Cuando se habla de velocidad en el deporte, los primeros nombres que vienen a la mente suelen ser el tenis, el bádminton o el béisbol. Sin embargo, en términos relativos al tamaño y peso del objeto, la pelota de tenis de mesa es uno de los proyectiles más veloces del deporte mundial. Entender sus límites físicos y los récords de velocidad registrados en competición es fascinante desde el punto de vista tanto técnico como científico.
Las cifras reales de velocidad
En condiciones de competición de alto nivel, un smash directo puede superar los 150 km/h. Los valores más extremos documentados en situaciones reales de partido se sitúan en torno a los 170 km/h, aunque la media en un intercambio de alta intensidad ronda los 80-120 km/h dependiendo del tipo de golpe.
Es importante distinguir entre la velocidad del smash, el golpe más rápido del repertorio, y la velocidad de un topsin ofensivo, que puede ser algo inferior pero incorpora una rotación de hasta 9.000 rpm que complica enormemente la devolución del rival.
La física detrás del vuelo
La pelota de tenis de mesa pesa apenas 2,7 gramos y mide 40 mm de diámetro. Esta combinación de poco peso y escaso tamaño hace que sea extremadamente sensible a la aerodinámica. A diferencia de pelotas más pesadas como las de tenis o squash, la pelota de tenis de mesa pierde velocidad más rápidamente a causa de la resistencia del aire, pero en los primeros metros tras el golpe su velocidad inicial puede ser devastadora.

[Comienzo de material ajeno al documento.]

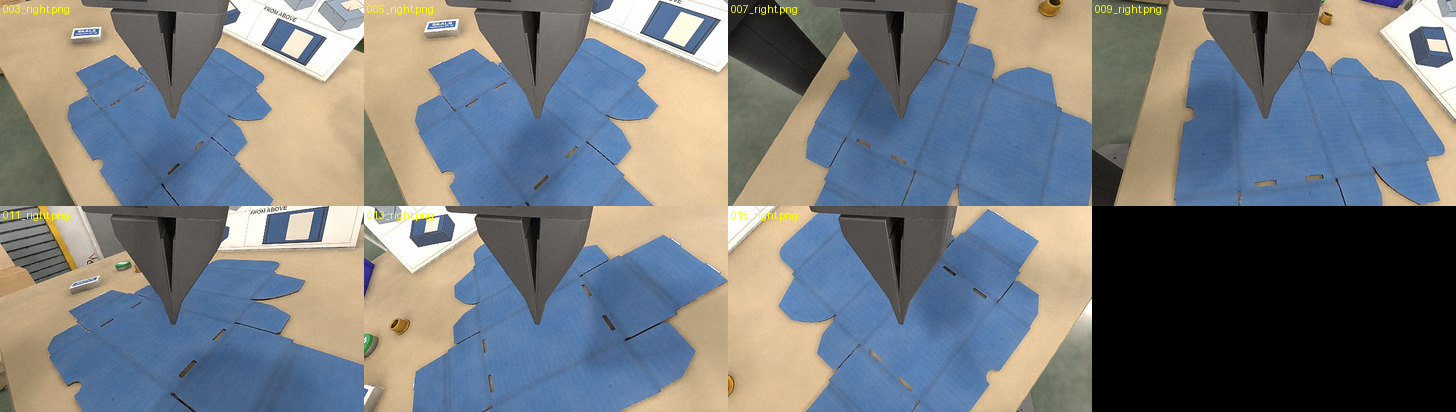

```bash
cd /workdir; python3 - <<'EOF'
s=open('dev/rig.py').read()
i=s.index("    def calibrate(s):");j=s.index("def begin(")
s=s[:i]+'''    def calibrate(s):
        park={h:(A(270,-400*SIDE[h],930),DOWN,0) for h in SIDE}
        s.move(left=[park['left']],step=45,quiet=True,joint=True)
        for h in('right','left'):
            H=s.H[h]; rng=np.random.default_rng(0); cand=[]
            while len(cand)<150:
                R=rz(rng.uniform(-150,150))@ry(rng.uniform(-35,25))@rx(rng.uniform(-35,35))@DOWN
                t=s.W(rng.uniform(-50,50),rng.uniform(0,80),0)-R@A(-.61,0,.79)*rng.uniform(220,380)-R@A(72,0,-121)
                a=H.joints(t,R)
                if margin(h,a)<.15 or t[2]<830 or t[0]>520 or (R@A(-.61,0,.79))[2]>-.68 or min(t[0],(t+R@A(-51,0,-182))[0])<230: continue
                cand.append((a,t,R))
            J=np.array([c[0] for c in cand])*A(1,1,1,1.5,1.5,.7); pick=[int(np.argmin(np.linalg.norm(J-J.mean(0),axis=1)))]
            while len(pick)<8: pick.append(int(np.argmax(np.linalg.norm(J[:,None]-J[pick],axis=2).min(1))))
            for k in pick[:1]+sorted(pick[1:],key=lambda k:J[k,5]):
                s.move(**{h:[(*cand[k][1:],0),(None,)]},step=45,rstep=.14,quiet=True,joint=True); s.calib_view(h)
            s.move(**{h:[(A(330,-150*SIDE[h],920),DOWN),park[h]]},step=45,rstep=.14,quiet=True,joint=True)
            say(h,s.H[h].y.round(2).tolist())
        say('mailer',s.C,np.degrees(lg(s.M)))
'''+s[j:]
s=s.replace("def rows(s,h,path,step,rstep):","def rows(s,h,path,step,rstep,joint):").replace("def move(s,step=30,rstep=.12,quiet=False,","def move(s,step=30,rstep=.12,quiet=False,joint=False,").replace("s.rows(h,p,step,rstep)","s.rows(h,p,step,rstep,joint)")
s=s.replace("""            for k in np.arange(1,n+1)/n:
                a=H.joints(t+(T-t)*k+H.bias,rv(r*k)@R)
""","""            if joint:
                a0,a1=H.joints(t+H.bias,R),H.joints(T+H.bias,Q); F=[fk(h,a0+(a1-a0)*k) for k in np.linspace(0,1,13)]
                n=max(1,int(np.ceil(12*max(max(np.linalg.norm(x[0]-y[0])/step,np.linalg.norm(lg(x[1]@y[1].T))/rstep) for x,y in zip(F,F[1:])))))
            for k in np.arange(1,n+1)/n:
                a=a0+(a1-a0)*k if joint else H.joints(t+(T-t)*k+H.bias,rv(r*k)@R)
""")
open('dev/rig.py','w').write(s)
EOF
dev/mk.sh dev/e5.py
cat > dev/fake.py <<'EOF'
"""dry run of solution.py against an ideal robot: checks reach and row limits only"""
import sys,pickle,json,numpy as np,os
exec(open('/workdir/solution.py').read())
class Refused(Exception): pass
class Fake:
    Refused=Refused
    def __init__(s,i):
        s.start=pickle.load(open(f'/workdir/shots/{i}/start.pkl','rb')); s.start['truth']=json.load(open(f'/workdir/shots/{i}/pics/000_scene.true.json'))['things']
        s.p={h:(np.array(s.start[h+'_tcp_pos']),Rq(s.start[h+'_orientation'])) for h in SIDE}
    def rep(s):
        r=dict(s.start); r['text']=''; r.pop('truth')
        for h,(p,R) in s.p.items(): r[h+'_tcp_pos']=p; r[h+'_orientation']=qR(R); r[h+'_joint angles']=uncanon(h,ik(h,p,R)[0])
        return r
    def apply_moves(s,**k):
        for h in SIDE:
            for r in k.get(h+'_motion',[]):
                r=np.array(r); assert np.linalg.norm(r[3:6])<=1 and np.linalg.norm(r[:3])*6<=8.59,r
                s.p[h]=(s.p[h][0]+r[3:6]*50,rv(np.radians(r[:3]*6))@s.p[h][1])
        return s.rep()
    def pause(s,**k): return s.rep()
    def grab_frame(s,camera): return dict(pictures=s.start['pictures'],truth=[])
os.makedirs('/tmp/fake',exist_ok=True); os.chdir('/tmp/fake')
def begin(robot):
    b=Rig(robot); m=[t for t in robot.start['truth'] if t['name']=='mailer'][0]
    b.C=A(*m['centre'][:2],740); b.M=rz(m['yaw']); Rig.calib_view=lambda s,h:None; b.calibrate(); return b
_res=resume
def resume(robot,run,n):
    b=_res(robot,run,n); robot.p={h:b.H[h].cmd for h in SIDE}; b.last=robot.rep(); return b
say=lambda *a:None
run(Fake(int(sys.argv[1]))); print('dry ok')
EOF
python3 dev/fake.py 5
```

El efecto Magnus —la curvatura de la trayectoria producida por la rotación— tiene un impacto enorme en el tenis de mesa. Una pelota golpeada con mucho topspin no solo cae antes sino que bota hacia arriba al contactar con la mesa, acelerando de nuevo e incrementando la dificultad de la devolución.
El cambio de material en 2015
Hasta 2015, las pelotas de tenis de mesa se fabricaban en celuloide. La ITTF impuso ese año la transición al plástico, un cambio que tuvo consecuencias directas sobre la velocidad y el spin. Las pelotas de plástico son ligeramente más lentas y generan menos rotación, lo que ha modificado el estilo de juego a nivel profesional y ha puesto en valor otros aspectos técnicos como el juego de bloqueo y contrataque.
Muchos veteranos del circuito notaron el cambio de inmediato. Los récords de velocidad registrados con pelotas de celuloide no son directamente comparables con los actuales, por lo que la ITTF considera 2015 como una especie de “reinicio” estadístico en este aspecto.
La velocidad como arma táctica
Los jugadores de élite no buscan simplemente la velocidad máxima, sino la combinación óptima de velocidad y colocación. Un smash a 170 km/h en el centro de la mesa es más fácil de devolver que un golpe a 120 km/h en el último centímetro de la esquina. La lectura táctica de cuándo aplicar la máxima potencia y cuándo jugar con variaciones de velocidad es parte de lo que distingue a los grandes campeones del resto.
Los récords de velocidad en tenis de mesa son, por tanto, algo más que un dato físico: son el reflejo de décadas de evolución técnica, cambios reglamentarios y adaptación constante de los jugadores a nuevos materiales y condiciones de juego.